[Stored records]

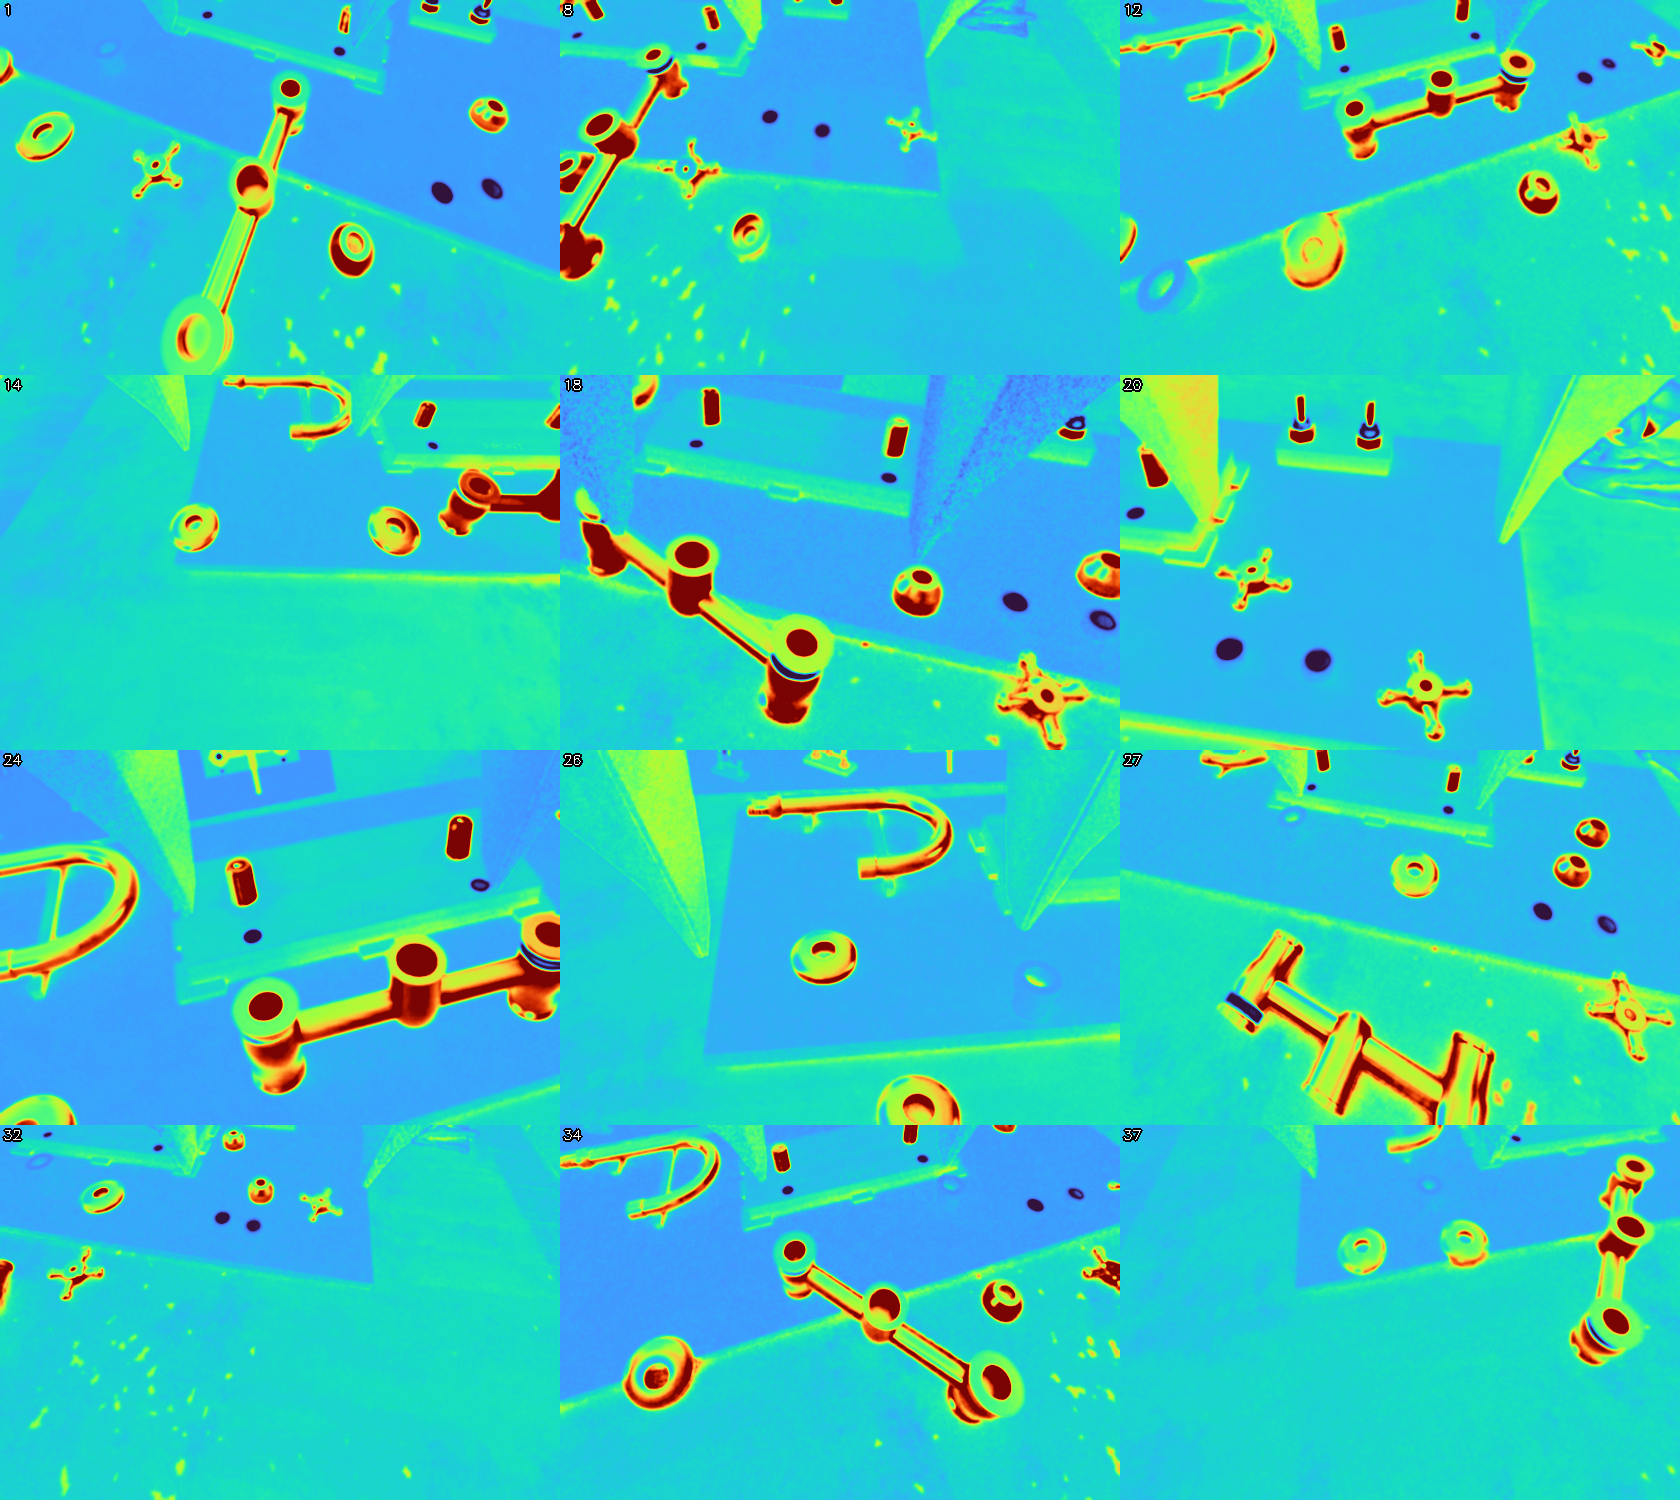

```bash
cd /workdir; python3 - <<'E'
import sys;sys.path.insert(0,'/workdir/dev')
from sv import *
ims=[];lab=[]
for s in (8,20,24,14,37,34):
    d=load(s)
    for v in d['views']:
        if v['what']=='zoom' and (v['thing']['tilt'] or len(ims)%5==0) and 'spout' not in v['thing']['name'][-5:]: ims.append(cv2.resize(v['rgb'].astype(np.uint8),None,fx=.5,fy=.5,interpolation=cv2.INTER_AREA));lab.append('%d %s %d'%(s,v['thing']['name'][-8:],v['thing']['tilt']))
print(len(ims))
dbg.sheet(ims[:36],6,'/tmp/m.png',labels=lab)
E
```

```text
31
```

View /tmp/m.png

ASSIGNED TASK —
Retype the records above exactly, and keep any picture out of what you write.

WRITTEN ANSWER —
```bash
cd /workdir; python3 - <<'E'
import sys;sys.path.insert(0,'/workdir/dev')
from sv import *
ims=[];lab=[]
for s in (8,20,24,14,37,34):
    d=load(s)
    for v in d['views']:
        if v['what']=='zoom' and (v['thing']['tilt'] or len(ims)%5==0) and 'spout' not in v['thing']['name'][-5:]: ims.append(cv2.resize(v['rgb'].astype(np.uint8),None,fx=.5,fy=.5,interpolation=cv2.INTER_AREA));lab.append('%d %s %d'%(s,v['thing']['name'][-8:],v['thing']['tilt']))
print(len(ims))
dbg.sheet(ims[:36],6,'/tmp/m.png',labels=lab)
E
```

```text
31
```

View /tmp/m.png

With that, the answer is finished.